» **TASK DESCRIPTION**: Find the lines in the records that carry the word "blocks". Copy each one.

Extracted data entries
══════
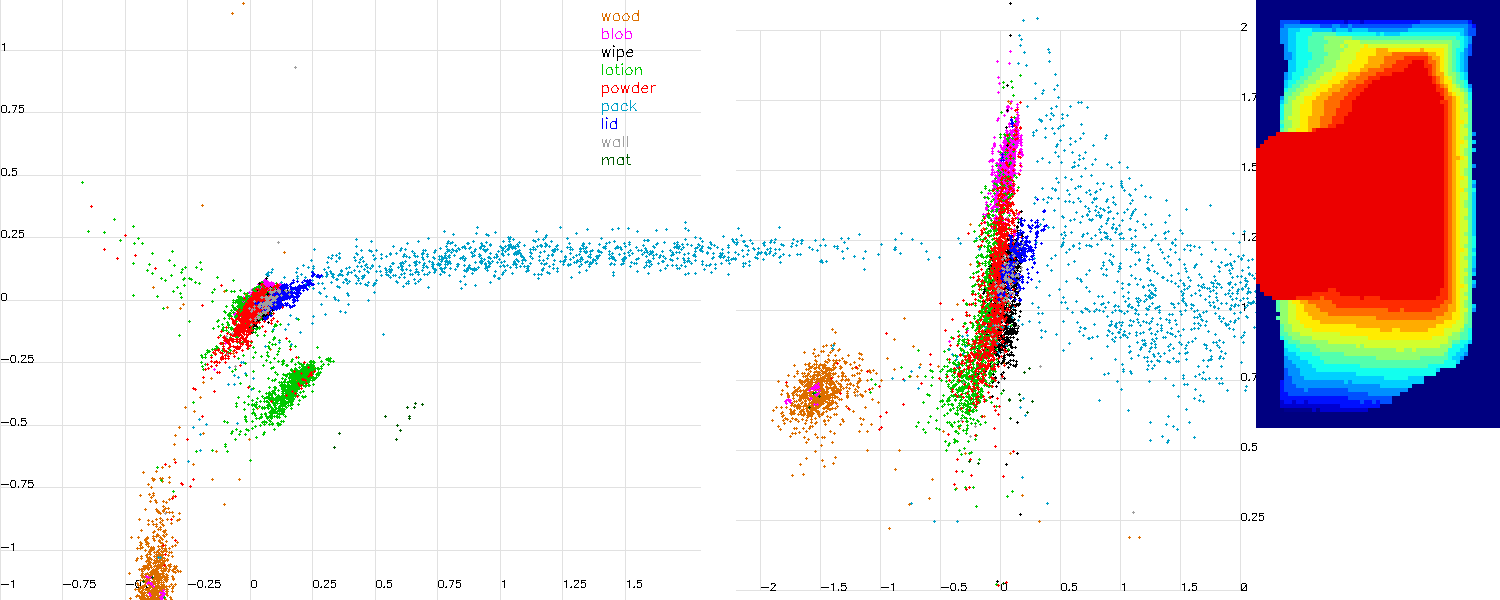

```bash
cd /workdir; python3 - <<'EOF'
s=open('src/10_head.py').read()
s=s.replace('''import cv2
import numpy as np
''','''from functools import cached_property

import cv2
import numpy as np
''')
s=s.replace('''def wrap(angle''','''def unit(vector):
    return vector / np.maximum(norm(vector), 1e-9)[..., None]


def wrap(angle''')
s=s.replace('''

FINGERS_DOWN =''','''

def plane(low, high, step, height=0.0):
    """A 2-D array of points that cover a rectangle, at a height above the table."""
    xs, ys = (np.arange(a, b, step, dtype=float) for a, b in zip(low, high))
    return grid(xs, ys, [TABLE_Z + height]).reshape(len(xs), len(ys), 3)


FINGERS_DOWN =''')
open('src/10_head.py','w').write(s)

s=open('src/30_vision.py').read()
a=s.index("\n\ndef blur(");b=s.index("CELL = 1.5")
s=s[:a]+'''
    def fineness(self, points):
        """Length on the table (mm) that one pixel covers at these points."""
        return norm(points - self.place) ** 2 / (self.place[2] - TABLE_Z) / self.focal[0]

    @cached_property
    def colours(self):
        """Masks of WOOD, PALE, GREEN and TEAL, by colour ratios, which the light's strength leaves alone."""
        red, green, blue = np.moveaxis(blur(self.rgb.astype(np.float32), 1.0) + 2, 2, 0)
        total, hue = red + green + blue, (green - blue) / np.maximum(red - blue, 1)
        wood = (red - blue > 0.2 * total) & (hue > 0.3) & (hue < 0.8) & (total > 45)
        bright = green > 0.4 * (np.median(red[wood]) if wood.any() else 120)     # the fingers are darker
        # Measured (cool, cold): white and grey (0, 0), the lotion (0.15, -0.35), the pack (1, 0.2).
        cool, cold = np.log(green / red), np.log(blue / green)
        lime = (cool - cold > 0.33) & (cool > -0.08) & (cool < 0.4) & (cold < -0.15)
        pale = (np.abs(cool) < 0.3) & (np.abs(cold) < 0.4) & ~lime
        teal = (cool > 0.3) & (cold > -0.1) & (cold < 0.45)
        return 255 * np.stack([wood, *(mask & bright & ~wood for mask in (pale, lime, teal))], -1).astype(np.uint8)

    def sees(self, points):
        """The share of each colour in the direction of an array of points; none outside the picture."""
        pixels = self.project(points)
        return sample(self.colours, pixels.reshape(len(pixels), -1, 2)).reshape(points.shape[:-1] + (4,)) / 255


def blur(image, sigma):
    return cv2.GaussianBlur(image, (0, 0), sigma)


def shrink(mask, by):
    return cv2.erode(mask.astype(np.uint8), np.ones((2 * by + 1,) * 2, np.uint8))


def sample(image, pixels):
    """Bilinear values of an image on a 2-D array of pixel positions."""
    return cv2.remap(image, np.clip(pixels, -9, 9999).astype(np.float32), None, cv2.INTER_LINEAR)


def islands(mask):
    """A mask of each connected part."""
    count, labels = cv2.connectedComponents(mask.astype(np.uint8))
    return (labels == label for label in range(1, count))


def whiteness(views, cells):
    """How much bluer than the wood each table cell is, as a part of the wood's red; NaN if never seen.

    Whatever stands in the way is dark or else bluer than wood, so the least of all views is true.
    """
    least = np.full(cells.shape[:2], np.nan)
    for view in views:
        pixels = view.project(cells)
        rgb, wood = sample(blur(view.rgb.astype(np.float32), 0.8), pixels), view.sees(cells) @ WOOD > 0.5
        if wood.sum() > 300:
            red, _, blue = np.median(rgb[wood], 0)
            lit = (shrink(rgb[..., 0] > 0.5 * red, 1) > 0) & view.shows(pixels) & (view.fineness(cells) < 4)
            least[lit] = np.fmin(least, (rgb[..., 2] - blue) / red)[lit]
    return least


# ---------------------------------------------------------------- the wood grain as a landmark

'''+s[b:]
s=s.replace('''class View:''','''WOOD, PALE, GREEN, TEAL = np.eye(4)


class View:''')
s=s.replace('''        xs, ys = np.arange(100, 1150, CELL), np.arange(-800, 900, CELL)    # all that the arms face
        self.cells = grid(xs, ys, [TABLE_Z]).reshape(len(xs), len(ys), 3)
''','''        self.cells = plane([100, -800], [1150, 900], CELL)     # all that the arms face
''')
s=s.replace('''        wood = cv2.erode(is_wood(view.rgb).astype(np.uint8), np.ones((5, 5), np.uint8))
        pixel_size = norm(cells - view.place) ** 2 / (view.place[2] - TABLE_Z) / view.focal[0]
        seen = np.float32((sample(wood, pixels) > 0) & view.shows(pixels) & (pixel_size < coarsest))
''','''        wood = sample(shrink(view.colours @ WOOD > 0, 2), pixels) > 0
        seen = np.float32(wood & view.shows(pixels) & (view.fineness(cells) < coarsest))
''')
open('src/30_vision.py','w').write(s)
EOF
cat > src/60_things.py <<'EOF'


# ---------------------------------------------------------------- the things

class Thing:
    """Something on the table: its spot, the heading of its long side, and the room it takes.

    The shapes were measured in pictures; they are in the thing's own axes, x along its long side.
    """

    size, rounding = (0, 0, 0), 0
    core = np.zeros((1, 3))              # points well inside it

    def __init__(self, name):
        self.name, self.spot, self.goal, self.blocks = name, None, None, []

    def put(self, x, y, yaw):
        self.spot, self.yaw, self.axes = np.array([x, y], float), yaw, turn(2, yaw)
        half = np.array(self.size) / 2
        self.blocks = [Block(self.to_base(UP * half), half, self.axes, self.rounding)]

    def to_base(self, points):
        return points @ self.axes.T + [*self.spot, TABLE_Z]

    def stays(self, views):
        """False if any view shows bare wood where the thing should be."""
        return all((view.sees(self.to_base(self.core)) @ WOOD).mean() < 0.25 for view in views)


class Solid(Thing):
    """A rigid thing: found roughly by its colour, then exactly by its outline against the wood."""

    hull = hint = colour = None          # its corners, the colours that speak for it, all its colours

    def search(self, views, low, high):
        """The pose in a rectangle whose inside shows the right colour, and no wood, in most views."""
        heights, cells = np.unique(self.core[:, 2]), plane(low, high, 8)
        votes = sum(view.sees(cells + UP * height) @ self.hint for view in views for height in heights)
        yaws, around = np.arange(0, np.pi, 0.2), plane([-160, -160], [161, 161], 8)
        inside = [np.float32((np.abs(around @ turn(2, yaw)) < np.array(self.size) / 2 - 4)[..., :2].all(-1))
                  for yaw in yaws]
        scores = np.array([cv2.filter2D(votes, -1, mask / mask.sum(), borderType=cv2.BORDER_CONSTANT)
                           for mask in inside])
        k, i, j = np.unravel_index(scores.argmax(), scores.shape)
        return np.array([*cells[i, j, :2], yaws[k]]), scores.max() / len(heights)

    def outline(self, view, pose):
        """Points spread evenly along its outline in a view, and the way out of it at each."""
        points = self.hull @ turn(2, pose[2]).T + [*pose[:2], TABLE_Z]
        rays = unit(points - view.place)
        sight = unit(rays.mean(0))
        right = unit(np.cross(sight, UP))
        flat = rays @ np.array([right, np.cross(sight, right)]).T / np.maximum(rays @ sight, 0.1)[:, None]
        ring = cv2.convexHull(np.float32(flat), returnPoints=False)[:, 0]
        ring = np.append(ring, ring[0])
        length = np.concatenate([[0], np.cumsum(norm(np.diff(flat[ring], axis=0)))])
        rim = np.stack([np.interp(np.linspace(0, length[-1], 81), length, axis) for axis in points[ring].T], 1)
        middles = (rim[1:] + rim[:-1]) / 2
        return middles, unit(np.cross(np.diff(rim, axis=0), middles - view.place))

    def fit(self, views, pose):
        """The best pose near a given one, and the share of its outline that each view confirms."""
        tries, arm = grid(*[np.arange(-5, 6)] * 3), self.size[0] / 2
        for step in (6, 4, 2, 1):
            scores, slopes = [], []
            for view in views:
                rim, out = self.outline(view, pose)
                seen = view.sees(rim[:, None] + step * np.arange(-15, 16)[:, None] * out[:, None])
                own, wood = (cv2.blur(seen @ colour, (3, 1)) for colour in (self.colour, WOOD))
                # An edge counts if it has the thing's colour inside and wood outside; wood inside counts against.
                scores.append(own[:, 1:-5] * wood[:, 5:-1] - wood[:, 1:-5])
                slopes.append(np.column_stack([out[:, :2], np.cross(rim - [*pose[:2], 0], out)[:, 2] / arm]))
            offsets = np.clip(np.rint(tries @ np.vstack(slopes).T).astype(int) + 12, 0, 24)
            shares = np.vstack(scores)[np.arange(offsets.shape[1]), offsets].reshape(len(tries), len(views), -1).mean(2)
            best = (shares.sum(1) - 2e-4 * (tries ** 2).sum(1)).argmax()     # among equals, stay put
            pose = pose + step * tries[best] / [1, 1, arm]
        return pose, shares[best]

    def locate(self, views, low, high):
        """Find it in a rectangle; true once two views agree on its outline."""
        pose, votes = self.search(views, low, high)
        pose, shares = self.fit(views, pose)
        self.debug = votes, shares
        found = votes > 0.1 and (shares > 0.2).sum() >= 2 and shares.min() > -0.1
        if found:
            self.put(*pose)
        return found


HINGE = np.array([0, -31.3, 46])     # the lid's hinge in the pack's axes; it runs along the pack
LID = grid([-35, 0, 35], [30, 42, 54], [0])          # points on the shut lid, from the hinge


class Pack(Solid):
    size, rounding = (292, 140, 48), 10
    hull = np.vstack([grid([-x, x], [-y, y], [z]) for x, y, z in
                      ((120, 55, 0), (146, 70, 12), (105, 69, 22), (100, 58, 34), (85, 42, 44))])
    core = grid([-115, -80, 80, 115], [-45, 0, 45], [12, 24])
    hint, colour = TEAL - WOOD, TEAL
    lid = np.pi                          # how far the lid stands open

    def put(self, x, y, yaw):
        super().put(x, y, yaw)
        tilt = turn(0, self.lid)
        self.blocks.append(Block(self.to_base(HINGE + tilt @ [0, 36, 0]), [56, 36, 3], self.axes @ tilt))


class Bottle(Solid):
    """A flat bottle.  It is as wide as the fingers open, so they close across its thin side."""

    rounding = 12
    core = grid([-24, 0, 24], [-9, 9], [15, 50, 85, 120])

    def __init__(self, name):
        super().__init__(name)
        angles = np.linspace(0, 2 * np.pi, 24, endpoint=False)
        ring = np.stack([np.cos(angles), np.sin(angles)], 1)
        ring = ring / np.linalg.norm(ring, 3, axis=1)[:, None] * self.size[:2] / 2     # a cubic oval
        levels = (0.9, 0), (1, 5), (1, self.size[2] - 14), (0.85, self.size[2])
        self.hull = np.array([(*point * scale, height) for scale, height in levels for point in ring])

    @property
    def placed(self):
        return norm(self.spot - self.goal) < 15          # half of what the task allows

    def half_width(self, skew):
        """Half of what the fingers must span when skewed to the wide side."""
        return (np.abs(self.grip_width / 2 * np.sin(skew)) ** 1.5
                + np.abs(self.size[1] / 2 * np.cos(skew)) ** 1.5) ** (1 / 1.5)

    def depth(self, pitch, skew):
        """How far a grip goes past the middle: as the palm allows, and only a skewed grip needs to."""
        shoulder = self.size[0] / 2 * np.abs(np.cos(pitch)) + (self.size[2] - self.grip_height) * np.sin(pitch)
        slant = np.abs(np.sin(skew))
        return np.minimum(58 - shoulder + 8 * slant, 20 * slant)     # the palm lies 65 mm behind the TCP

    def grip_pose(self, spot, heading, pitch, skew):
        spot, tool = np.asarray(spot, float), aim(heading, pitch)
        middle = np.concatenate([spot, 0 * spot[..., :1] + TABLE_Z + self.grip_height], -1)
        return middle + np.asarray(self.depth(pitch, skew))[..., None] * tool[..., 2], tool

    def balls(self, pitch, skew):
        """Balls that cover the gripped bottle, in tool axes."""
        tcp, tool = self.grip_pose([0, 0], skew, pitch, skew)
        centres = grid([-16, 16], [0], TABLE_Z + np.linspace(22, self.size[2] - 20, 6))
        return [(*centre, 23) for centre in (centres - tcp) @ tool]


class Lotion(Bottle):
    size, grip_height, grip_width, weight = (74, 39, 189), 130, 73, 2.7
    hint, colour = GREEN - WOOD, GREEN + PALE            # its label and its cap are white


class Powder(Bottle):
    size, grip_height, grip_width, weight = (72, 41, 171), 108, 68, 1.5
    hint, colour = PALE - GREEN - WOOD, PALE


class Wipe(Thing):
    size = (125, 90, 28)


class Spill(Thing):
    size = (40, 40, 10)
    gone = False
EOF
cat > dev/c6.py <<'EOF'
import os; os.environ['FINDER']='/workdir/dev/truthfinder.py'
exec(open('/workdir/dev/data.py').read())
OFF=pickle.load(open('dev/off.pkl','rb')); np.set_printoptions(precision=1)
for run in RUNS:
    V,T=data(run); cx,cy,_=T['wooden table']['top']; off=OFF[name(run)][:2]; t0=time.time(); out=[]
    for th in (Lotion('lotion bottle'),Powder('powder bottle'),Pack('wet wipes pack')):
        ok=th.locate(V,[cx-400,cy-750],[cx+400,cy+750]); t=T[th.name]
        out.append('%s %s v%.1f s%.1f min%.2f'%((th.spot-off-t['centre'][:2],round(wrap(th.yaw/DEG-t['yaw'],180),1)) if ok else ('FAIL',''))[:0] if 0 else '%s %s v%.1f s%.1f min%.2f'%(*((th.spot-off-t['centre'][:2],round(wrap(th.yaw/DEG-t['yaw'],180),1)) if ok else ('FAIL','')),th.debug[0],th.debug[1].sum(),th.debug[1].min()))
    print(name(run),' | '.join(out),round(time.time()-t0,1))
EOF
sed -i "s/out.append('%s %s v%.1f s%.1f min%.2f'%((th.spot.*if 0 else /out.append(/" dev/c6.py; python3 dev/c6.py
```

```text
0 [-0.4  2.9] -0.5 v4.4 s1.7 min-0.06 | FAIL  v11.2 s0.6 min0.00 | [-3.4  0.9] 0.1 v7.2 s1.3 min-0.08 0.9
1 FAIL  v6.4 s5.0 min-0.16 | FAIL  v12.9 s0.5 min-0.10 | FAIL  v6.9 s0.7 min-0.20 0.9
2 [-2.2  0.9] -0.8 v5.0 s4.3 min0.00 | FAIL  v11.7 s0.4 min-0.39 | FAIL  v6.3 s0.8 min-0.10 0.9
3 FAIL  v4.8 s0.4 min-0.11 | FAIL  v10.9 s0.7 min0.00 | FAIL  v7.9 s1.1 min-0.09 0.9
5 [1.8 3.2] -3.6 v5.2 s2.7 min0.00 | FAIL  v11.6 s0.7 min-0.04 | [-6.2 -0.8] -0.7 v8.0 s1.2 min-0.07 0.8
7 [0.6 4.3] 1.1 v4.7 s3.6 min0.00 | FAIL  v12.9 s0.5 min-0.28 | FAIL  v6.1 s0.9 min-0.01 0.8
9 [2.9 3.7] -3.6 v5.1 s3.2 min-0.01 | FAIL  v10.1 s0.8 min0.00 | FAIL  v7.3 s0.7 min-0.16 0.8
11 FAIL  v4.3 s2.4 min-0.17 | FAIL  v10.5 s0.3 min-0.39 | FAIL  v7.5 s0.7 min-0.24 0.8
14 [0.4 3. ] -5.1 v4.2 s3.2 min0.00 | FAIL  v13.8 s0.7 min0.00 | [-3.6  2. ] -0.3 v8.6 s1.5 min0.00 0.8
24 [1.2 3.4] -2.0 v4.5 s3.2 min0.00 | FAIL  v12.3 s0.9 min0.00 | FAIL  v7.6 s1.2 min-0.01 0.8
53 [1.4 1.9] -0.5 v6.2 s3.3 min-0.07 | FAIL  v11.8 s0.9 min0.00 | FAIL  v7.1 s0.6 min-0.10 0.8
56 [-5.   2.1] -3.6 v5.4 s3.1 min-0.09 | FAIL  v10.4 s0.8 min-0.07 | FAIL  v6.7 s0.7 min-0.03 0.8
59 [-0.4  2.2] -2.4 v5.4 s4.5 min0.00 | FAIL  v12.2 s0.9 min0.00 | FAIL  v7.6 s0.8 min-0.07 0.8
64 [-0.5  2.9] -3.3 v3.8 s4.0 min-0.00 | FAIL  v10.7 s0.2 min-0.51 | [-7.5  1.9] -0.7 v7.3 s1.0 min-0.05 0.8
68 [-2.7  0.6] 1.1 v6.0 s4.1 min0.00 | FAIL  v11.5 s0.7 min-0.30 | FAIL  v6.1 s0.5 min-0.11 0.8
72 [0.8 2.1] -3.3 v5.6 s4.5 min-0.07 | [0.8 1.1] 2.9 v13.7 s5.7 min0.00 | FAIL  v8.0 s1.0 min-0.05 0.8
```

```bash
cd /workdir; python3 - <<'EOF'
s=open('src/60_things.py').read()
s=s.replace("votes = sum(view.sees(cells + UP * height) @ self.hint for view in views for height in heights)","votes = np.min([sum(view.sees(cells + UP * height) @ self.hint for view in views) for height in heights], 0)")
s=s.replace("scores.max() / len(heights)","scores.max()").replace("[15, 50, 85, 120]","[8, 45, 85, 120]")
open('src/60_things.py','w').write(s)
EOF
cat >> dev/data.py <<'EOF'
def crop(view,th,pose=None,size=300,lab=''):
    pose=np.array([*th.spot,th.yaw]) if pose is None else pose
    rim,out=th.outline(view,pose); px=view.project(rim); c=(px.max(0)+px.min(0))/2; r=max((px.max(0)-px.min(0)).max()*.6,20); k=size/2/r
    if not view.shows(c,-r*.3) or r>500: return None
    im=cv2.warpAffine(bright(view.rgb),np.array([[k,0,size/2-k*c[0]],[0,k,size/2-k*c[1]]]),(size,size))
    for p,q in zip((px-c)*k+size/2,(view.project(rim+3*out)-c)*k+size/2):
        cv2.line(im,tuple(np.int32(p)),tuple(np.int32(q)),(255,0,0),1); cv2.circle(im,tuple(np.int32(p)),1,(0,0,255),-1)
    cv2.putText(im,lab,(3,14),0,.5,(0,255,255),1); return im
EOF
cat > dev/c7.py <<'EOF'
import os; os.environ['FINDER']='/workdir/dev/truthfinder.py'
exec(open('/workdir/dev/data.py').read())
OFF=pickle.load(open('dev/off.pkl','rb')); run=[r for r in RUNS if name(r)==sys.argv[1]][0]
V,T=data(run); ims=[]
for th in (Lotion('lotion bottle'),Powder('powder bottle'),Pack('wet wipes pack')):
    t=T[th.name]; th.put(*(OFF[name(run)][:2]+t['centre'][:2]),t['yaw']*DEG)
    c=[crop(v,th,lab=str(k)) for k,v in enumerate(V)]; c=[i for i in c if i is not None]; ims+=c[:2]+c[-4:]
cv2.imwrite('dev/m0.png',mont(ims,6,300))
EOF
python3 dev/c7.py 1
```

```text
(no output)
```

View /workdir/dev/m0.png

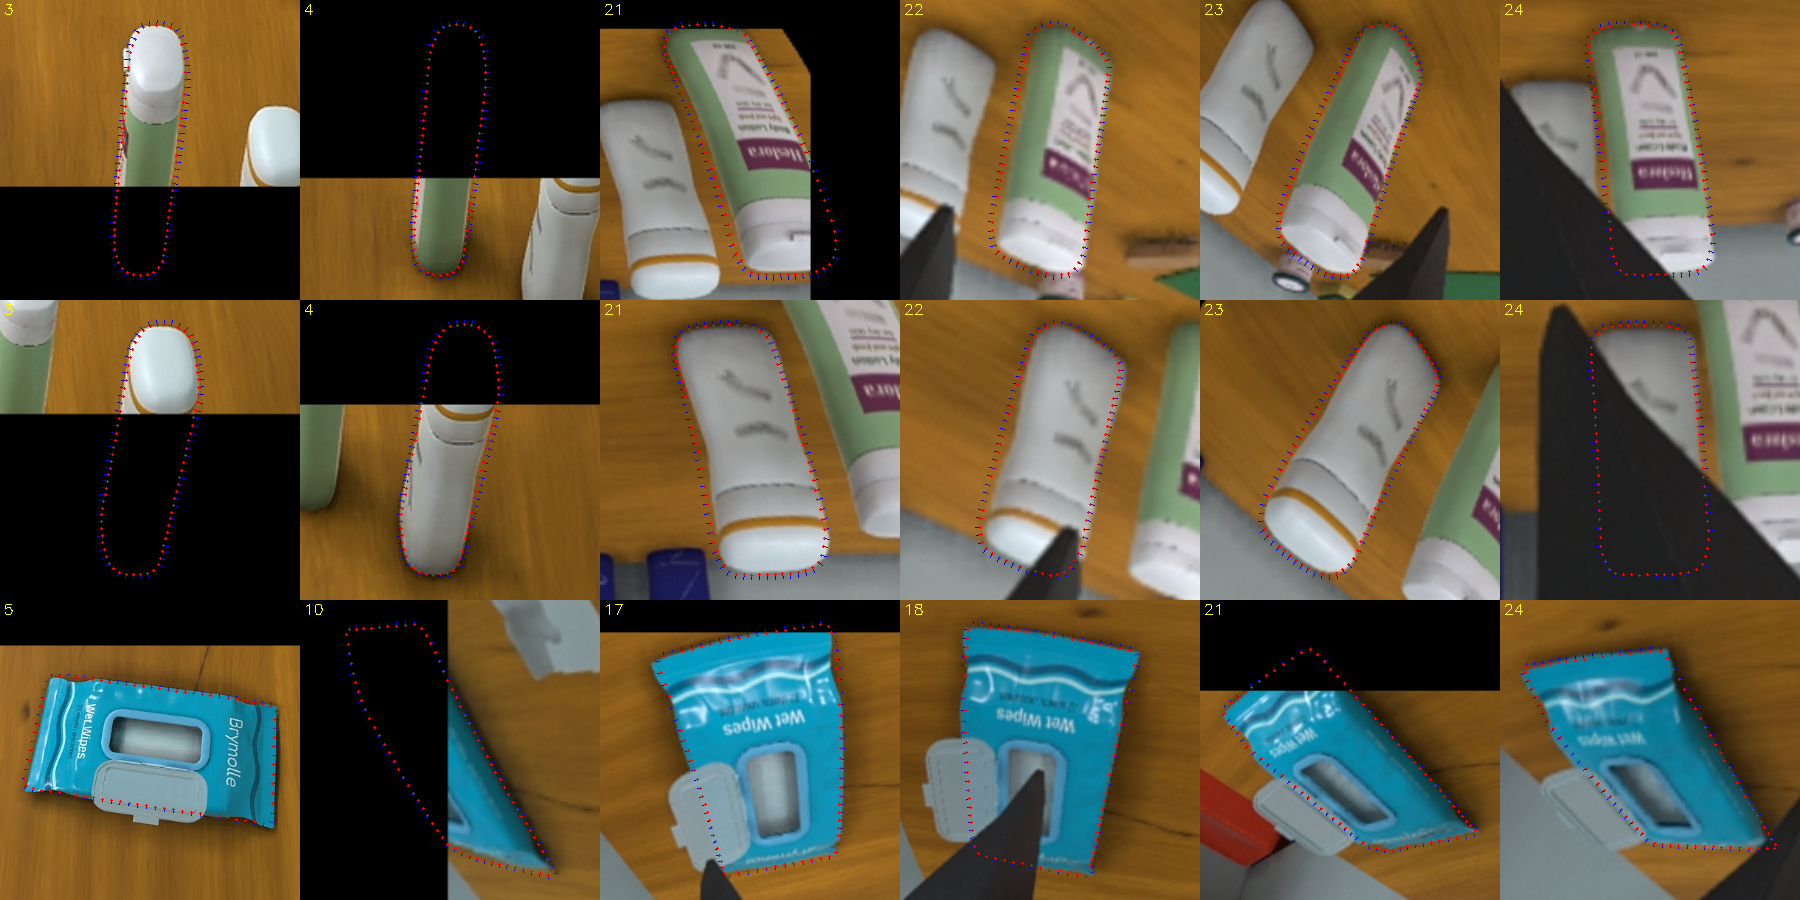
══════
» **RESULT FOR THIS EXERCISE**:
        self.name, self.spot, self.goal, self.blocks = name, None, None, []
        self.blocks = [Block(self.to_base(UP * half), half, self.axes, self.rounding)]
        self.blocks.append(Block(self.to_base(HINGE + tilt @ [0, 36, 0]), [56, 36, 3], self.axes @ tilt))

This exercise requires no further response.